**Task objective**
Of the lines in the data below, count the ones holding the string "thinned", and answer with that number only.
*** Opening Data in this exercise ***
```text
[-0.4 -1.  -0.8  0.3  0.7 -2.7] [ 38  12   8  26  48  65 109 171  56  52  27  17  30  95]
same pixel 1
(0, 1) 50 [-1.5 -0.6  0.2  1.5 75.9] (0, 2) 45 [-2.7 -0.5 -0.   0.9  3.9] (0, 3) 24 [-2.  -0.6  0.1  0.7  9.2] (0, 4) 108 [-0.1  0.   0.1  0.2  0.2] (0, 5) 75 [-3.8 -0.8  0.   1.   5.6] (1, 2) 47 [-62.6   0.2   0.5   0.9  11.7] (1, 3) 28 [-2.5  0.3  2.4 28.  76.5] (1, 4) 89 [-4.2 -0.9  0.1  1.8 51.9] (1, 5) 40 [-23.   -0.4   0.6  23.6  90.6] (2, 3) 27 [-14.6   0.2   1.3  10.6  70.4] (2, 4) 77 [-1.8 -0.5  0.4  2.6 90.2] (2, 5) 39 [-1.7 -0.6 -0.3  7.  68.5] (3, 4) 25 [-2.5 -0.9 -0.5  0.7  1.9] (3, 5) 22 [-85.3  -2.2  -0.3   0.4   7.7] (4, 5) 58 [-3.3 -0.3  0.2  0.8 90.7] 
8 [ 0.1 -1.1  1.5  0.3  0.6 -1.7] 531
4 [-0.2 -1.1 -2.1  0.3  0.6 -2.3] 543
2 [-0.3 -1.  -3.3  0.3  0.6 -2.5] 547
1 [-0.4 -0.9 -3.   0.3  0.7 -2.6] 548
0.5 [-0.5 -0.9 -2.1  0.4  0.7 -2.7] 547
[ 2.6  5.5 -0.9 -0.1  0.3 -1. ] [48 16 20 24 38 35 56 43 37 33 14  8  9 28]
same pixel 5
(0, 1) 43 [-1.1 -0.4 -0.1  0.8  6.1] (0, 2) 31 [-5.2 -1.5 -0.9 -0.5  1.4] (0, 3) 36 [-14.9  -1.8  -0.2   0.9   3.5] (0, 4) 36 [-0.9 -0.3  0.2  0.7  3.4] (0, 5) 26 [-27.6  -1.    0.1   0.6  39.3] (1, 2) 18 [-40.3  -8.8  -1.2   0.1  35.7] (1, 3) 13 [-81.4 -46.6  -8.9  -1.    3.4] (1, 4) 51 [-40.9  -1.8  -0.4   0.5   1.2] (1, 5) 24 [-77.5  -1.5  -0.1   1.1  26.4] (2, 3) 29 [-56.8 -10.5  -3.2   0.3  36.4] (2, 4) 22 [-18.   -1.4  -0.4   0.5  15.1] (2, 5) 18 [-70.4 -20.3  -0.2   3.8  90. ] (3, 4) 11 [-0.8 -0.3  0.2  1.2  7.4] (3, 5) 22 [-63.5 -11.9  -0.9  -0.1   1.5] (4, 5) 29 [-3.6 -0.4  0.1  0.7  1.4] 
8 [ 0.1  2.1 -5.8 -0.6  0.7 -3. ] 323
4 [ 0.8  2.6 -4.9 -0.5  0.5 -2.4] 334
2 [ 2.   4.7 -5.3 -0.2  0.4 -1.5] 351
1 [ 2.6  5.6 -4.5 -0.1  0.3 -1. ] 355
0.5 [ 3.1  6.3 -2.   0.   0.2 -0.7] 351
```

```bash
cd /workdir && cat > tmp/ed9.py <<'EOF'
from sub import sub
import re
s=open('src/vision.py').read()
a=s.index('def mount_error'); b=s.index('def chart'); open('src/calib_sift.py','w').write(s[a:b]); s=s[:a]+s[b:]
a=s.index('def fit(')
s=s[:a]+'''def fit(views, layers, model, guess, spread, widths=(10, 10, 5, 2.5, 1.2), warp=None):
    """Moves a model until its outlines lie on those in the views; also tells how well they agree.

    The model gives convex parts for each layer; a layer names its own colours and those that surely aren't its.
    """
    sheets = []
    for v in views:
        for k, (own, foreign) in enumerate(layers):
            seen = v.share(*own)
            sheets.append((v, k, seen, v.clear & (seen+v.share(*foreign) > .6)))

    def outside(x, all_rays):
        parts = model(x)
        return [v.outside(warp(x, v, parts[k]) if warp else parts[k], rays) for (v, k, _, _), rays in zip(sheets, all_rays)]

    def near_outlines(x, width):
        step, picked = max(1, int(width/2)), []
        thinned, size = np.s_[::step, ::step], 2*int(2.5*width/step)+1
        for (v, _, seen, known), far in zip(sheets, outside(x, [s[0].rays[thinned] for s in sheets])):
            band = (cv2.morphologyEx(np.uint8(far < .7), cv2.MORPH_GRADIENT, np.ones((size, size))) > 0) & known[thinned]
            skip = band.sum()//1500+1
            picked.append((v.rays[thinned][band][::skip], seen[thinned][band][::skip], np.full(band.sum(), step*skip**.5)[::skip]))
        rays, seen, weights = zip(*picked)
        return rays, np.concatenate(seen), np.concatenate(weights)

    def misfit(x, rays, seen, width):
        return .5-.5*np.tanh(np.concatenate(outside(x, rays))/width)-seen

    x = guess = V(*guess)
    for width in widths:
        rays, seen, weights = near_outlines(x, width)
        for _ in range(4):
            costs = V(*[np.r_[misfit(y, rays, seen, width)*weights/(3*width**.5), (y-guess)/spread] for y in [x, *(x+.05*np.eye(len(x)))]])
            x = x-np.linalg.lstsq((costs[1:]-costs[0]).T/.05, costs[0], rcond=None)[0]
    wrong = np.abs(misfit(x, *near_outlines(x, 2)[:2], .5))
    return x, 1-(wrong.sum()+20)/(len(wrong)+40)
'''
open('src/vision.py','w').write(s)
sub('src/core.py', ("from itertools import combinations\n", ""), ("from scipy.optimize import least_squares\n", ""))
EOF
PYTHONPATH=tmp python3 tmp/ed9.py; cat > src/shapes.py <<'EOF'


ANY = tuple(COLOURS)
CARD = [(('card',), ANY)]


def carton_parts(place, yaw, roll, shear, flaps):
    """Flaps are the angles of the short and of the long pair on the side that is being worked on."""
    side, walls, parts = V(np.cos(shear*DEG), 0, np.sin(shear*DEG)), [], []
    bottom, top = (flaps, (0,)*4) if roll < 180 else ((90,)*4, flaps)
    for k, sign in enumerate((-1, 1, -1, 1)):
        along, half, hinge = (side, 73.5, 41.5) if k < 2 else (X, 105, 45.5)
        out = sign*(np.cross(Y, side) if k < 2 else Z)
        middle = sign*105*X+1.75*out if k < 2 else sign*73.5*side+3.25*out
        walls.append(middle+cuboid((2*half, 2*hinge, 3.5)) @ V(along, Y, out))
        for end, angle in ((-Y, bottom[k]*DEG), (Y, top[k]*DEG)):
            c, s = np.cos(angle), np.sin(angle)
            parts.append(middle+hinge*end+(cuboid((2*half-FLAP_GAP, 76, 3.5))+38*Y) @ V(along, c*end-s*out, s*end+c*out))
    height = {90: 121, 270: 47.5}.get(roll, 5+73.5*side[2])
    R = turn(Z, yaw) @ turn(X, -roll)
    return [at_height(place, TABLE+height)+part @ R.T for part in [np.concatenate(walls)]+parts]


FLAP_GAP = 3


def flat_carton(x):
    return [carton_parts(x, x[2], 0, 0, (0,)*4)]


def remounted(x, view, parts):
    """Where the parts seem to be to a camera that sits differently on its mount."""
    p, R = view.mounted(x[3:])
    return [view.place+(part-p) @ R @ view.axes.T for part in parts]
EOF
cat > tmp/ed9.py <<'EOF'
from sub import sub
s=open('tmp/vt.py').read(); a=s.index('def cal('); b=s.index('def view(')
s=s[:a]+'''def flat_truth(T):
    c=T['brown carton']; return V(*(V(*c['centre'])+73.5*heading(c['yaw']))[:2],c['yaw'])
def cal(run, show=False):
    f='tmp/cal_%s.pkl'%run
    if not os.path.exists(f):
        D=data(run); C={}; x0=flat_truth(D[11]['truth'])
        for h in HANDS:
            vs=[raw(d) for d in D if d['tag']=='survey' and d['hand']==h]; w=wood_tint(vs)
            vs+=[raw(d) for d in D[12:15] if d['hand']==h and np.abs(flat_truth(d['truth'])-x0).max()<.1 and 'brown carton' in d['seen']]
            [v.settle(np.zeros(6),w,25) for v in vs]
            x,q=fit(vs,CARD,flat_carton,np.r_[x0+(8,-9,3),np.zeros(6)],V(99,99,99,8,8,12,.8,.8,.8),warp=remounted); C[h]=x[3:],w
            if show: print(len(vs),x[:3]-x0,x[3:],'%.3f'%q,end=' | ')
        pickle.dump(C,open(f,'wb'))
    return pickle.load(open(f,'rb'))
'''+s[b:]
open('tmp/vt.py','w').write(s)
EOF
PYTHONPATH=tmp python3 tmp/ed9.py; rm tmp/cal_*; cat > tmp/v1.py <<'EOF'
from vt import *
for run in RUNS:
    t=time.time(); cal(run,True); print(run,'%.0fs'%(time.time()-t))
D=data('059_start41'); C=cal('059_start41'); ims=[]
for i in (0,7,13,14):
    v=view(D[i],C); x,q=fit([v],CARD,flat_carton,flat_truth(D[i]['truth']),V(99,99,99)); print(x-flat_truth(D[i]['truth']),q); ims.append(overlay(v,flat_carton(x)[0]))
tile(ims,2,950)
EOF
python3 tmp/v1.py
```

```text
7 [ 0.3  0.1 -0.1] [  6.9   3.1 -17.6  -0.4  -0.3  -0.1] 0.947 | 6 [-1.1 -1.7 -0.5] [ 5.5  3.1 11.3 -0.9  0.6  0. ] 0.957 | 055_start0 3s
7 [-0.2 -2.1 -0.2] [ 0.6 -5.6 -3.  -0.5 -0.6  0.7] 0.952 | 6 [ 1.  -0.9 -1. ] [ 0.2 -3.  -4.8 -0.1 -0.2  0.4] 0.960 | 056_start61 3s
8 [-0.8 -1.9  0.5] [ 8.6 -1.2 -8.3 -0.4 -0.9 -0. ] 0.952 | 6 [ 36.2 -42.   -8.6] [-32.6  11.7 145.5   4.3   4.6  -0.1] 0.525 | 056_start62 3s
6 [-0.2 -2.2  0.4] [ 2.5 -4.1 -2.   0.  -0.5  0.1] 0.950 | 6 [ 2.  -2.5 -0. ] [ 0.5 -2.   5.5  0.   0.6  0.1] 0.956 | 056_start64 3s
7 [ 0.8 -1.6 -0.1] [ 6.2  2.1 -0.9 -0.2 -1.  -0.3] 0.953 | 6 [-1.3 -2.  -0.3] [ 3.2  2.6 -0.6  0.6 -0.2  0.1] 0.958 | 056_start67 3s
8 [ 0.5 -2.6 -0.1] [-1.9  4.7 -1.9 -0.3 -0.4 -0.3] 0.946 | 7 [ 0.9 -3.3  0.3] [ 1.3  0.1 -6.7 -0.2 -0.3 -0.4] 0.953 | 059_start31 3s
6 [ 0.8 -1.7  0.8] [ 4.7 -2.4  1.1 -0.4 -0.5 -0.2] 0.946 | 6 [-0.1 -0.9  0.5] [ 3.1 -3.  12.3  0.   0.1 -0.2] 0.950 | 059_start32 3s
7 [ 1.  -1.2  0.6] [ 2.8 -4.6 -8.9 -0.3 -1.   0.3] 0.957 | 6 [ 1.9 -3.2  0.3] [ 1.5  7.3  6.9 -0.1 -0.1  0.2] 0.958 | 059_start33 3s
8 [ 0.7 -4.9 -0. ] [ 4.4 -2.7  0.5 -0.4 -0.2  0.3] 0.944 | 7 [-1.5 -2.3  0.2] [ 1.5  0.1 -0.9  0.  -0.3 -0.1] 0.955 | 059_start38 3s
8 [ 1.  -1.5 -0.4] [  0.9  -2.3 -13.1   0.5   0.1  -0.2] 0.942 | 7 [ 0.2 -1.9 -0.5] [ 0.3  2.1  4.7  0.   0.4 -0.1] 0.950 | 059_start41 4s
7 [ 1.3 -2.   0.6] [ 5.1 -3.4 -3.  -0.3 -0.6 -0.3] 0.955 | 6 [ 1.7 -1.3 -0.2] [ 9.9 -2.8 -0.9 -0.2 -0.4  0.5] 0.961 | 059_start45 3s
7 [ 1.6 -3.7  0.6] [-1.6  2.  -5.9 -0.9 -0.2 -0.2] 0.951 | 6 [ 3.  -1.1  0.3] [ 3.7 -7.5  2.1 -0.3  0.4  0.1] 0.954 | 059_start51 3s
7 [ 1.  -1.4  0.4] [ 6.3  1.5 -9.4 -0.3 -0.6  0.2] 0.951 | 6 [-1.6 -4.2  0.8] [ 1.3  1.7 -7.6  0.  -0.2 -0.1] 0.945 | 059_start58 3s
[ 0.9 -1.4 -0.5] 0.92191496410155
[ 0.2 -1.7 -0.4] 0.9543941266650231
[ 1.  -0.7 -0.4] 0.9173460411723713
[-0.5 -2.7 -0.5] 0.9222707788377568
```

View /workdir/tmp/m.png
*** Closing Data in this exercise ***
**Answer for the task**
4